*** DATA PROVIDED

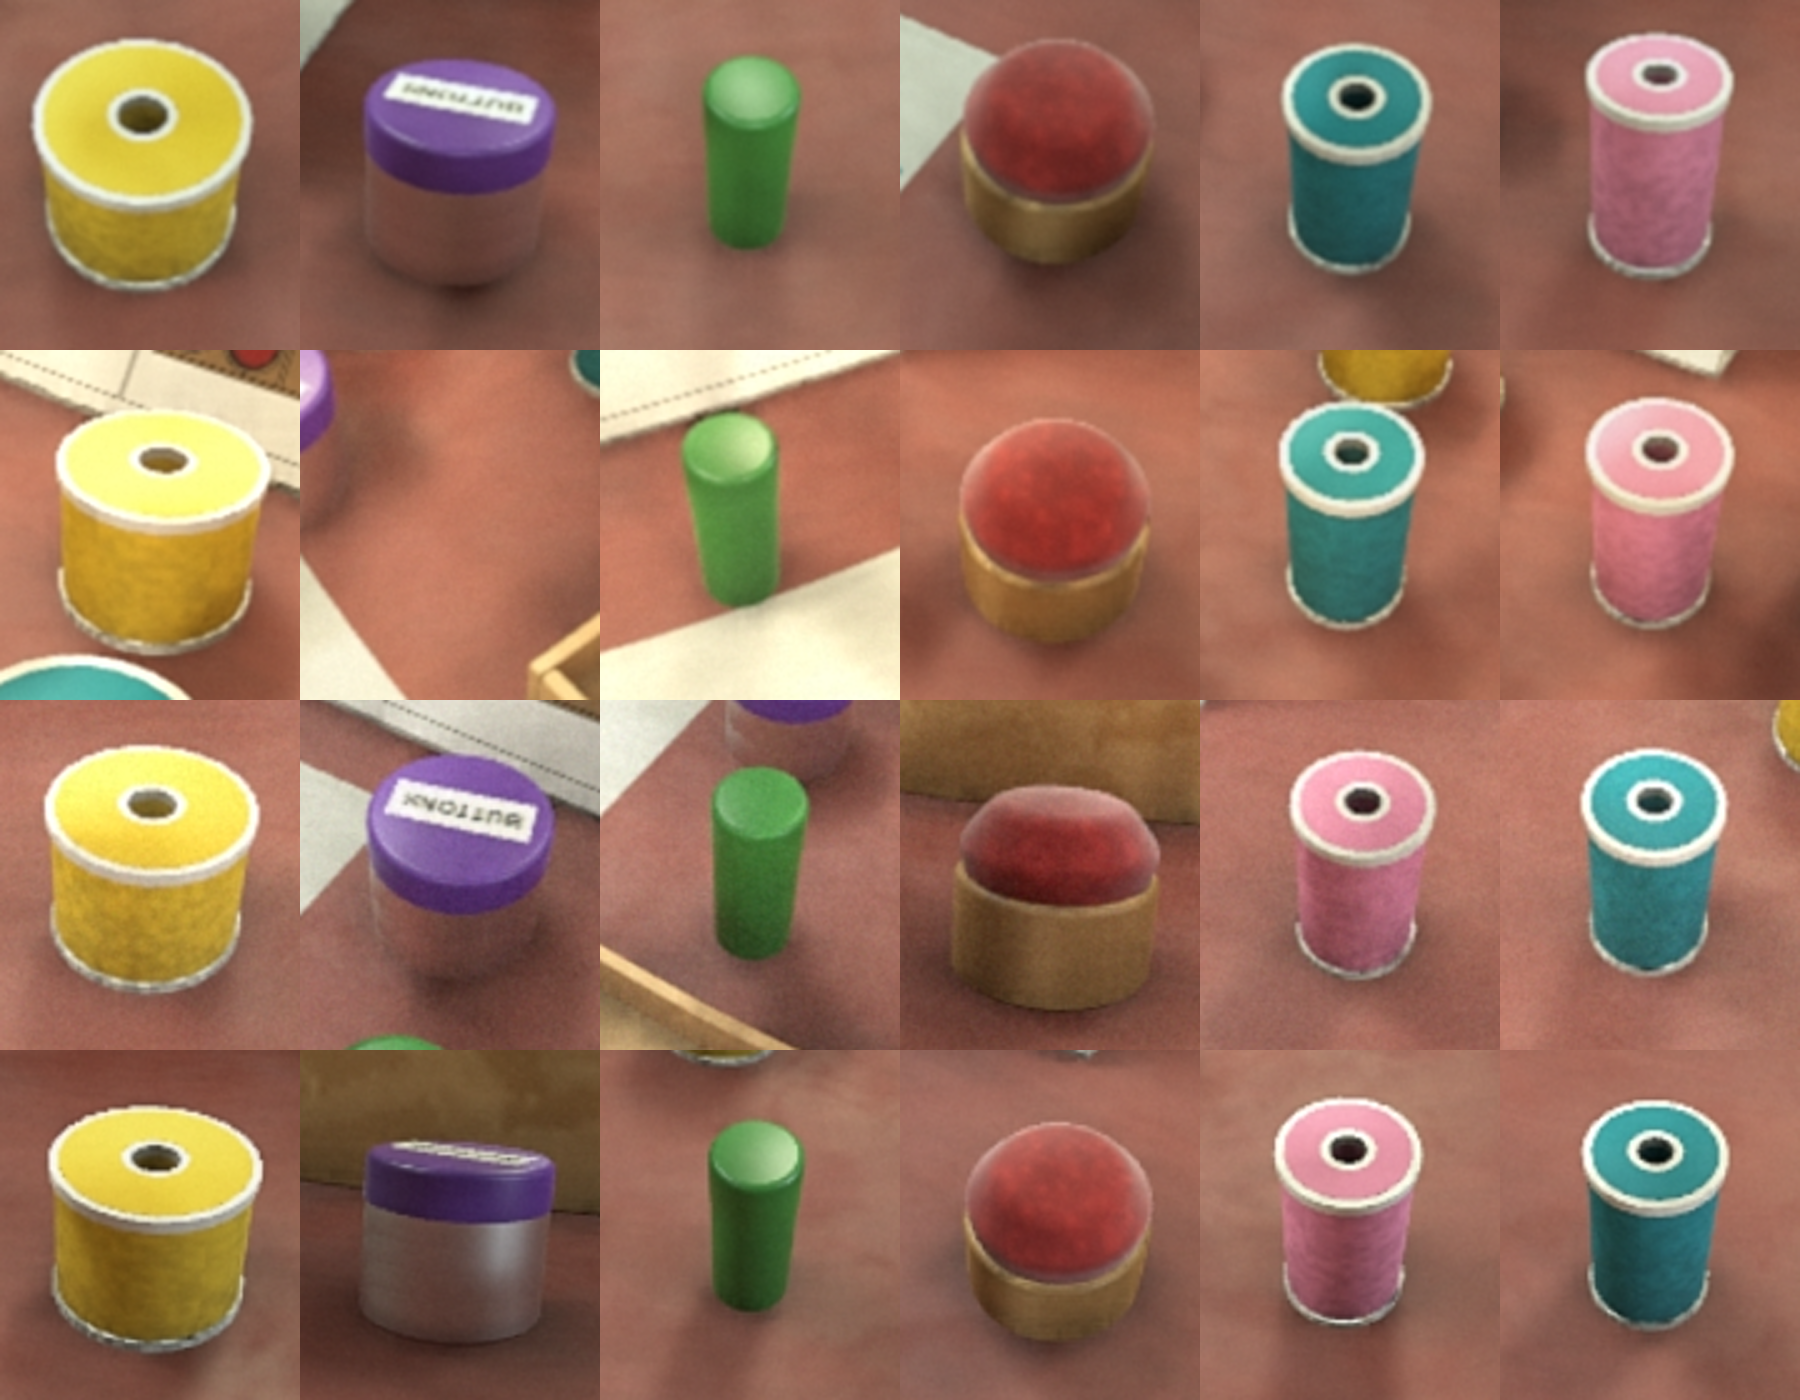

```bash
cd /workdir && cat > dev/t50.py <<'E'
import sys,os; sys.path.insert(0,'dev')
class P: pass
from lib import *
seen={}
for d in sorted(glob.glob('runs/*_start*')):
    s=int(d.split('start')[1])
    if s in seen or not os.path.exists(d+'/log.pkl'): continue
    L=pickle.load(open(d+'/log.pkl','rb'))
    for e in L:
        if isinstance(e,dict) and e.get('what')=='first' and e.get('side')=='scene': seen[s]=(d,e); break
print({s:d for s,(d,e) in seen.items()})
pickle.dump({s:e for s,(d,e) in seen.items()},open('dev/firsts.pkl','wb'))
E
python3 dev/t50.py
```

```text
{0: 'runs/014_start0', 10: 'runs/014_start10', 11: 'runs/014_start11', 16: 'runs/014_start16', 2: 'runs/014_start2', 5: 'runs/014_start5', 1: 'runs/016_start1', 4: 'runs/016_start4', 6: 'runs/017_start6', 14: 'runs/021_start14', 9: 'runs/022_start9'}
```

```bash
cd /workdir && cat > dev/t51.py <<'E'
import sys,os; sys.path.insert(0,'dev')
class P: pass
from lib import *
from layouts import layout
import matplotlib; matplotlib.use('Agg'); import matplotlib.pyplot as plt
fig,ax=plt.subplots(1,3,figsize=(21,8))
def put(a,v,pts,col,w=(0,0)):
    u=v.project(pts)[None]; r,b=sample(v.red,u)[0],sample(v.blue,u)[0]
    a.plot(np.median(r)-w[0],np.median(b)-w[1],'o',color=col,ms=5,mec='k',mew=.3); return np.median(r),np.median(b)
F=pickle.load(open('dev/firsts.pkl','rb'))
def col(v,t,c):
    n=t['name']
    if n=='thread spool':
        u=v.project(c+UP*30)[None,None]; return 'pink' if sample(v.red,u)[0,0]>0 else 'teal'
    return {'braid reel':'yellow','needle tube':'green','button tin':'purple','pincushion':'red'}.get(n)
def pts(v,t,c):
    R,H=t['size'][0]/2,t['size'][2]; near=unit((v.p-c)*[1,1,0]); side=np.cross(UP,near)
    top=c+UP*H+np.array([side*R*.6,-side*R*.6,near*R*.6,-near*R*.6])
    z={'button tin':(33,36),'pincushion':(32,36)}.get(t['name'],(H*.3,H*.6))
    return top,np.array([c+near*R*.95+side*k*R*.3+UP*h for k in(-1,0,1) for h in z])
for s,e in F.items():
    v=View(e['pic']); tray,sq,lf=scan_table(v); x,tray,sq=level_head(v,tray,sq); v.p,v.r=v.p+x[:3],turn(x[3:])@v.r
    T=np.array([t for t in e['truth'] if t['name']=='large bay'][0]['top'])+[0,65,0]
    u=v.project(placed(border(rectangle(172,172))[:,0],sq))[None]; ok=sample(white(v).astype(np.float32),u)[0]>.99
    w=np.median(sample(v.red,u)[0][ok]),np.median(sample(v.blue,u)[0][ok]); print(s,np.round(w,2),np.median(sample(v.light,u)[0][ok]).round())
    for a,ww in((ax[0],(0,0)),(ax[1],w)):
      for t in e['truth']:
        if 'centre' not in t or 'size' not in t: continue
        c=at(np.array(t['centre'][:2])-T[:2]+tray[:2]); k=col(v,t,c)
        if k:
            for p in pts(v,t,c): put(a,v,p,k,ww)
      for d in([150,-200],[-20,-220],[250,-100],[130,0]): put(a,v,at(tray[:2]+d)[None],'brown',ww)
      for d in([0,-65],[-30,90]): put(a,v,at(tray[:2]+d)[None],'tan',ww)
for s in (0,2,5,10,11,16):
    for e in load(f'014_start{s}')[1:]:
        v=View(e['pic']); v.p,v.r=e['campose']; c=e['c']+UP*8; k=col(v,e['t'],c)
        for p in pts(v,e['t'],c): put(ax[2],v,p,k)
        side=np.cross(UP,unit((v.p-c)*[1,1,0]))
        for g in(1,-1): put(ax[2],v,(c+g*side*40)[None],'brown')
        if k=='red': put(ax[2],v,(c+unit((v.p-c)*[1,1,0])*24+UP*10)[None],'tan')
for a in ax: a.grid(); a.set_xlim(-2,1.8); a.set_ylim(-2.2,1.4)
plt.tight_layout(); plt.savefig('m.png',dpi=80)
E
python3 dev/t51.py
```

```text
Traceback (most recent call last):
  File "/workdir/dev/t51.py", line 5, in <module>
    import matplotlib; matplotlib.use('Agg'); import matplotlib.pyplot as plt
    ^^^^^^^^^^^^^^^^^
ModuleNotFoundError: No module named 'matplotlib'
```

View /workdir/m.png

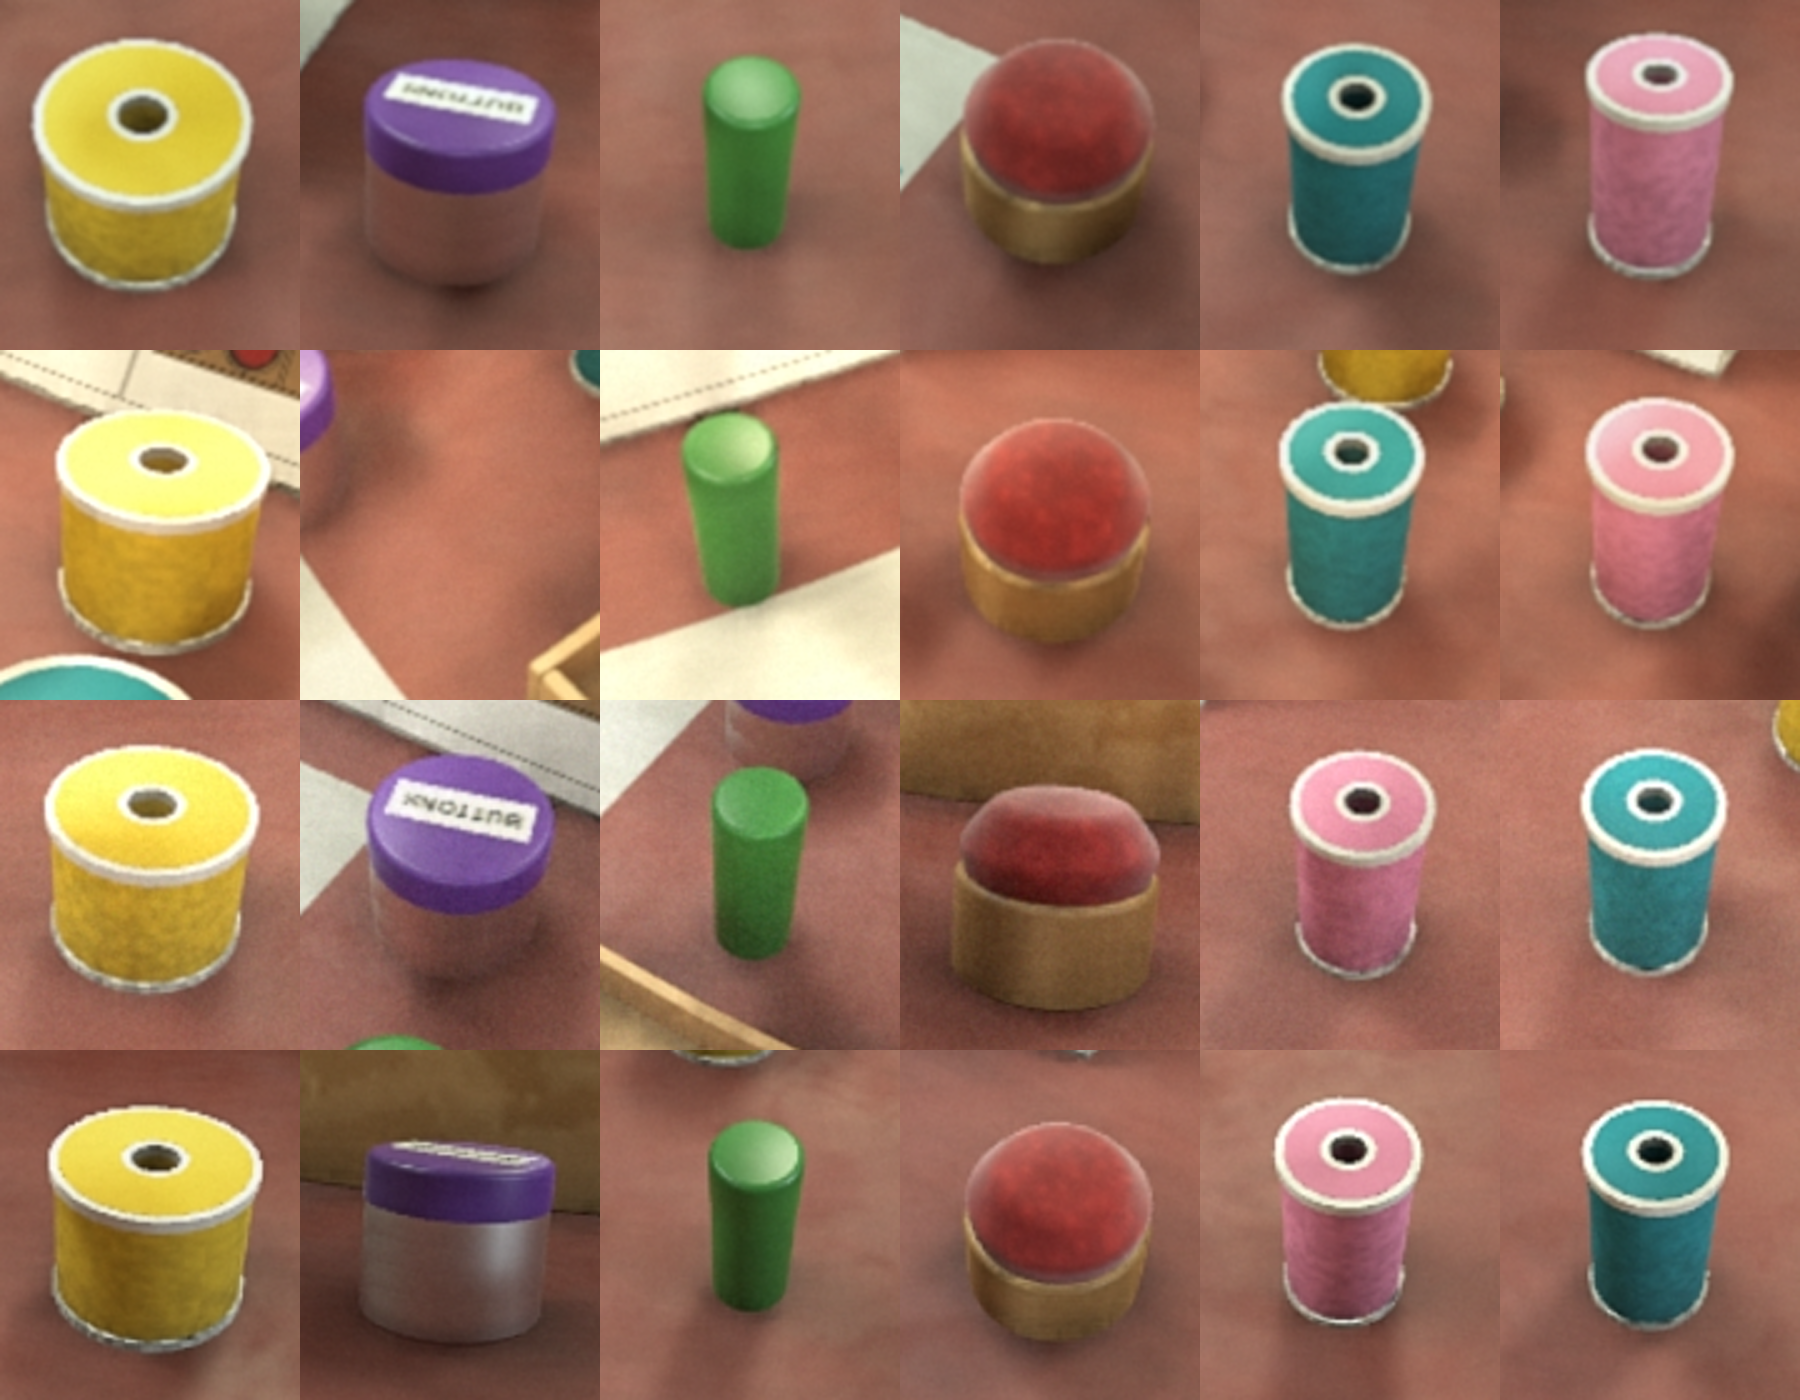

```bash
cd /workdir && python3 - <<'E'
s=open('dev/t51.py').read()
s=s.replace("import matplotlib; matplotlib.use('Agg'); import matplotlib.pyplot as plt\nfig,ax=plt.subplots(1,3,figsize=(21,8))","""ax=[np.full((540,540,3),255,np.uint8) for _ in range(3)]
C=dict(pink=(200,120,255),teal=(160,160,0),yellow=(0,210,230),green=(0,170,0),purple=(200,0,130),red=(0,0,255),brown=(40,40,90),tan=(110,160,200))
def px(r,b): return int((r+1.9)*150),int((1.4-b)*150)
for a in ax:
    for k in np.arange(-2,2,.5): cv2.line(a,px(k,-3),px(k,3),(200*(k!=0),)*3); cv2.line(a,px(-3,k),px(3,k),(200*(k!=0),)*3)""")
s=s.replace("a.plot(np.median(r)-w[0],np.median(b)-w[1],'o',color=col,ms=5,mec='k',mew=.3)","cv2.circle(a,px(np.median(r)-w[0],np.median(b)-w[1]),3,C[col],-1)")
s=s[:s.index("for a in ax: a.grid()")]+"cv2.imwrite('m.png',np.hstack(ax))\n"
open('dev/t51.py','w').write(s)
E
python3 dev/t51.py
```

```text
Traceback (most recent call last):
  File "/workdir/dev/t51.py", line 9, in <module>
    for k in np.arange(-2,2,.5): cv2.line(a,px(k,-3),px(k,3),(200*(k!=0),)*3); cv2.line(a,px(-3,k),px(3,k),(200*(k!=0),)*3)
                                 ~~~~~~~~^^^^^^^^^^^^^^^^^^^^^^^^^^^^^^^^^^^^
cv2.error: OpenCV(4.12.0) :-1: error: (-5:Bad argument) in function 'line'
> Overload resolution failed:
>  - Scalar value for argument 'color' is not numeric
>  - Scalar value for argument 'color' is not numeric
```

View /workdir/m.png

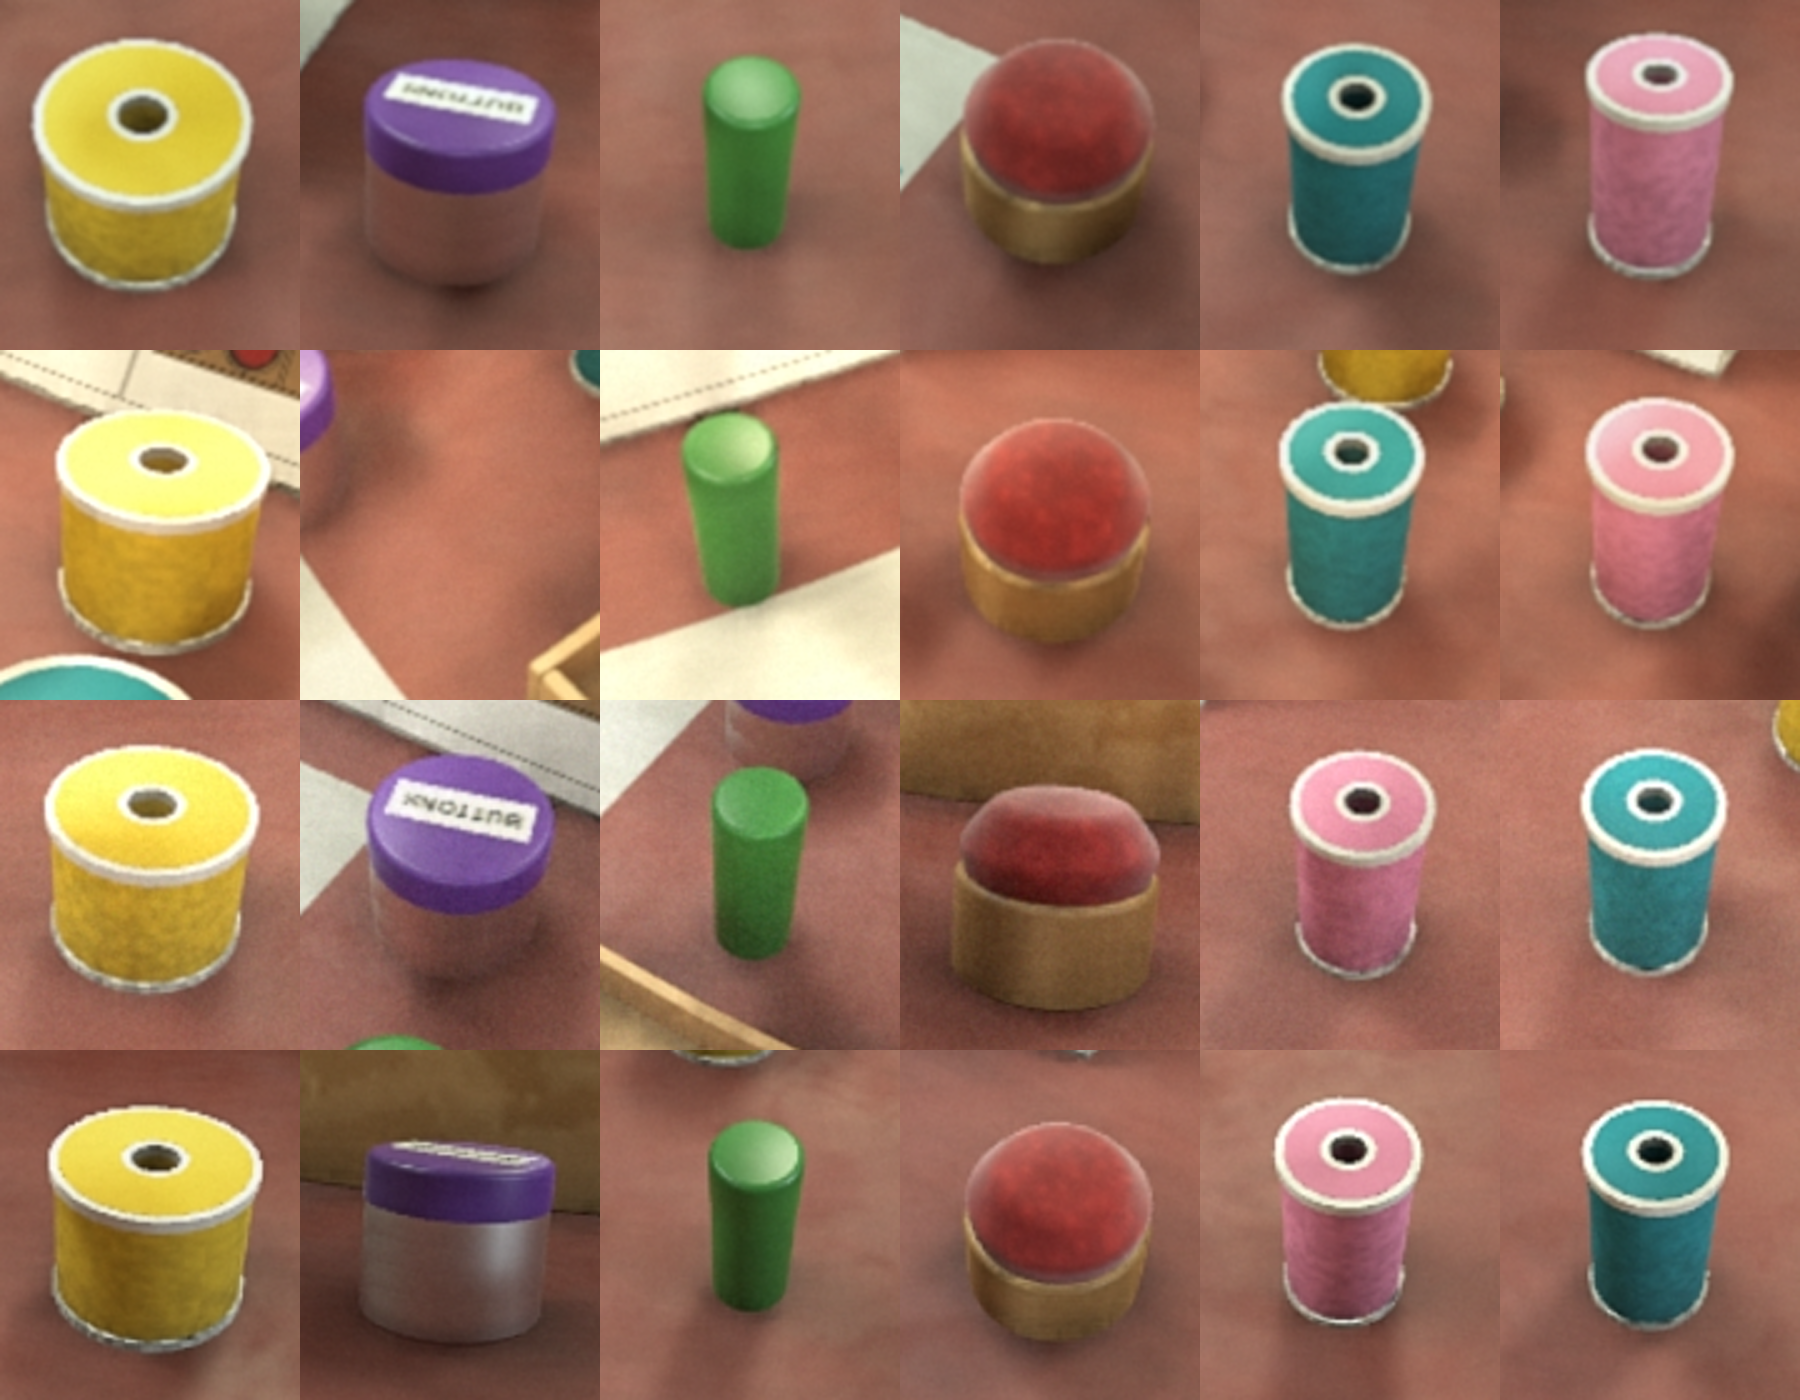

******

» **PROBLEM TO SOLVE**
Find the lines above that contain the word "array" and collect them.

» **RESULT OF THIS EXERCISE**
    top=c+UP*H+np.array([side*R*.6,-side*R*.6,near*R*.6,-near*R*.6])
    return top,np.array([c+near*R*.95+side*k*R*.3+UP*h for k in(-1,0,1) for h in z])
    T=np.array([t for t in e['truth'] if t['name']=='large bay'][0]['top'])+[0,65,0]
        c=at(np.array(t['centre'][:2])-T[:2]+tray[:2]); k=col(v,t,c)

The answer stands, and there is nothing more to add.